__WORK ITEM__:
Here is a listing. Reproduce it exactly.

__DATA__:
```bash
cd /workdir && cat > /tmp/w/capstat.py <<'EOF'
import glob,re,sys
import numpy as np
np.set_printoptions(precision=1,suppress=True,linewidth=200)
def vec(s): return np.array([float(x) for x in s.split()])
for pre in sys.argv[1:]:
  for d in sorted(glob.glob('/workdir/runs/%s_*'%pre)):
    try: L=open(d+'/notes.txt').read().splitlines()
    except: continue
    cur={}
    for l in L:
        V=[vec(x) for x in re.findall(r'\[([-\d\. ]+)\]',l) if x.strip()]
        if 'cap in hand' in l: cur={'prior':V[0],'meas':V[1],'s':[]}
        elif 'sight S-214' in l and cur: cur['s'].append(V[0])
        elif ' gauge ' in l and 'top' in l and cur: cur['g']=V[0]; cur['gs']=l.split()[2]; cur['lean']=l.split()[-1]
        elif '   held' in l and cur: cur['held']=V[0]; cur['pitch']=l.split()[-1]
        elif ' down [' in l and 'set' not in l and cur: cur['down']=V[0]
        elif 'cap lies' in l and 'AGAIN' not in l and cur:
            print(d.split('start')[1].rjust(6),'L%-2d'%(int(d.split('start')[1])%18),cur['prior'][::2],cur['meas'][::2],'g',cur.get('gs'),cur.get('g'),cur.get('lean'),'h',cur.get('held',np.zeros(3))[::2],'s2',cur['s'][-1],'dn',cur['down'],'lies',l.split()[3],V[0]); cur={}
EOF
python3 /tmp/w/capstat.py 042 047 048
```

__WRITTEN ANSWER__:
```bash
cd /workdir && cat > /tmp/w/capstat.py <<'EOF'
import glob,re,sys
import numpy as np
np.set_printoptions(precision=1,suppress=True,linewidth=200)
def vec(s): return np.array([float(x) for x in s.split()])
for pre in sys.argv[1:]:
  for d in sorted(glob.glob('/workdir/runs/%s_*'%pre)):
    try: L=open(d+'/notes.txt').read().splitlines()
    except: continue
    cur={}
    for l in L:
        V=[vec(x) for x in re.findall(r'\[([-\d\. ]+)\]',l) if x.strip()]
        if 'cap in hand' in l: cur={'prior':V[0],'meas':V[1],'s':[]}
        elif 'sight S-214' in l and cur: cur['s'].append(V[0])
        elif ' gauge ' in l and 'top' in l and cur: cur['g']=V[0]; cur['gs']=l.split()[2]; cur['lean']=l.split()[-1]
        elif '   held' in l and cur: cur['held']=V[0]; cur['pitch']=l.split()[-1]
        elif ' down [' in l and 'set' not in l and cur: cur['down']=V[0]
        elif 'cap lies' in l and 'AGAIN' not in l and cur:
            print(d.split('start')[1].rjust(6),'L%-2d'%(int(d.split('start')[1])%18),cur['prior'][::2],cur['meas'][::2],'g',cur.get('gs'),cur.get('g'),cur.get('lean'),'h',cur.get('held',np.zeros(3))[::2],'s2',cur['s'][-1],'dn',cur['down'],'lies',l.split()[3],V[0]); cur={}
EOF
python3 /tmp/w/capstat.py 042 047 048
```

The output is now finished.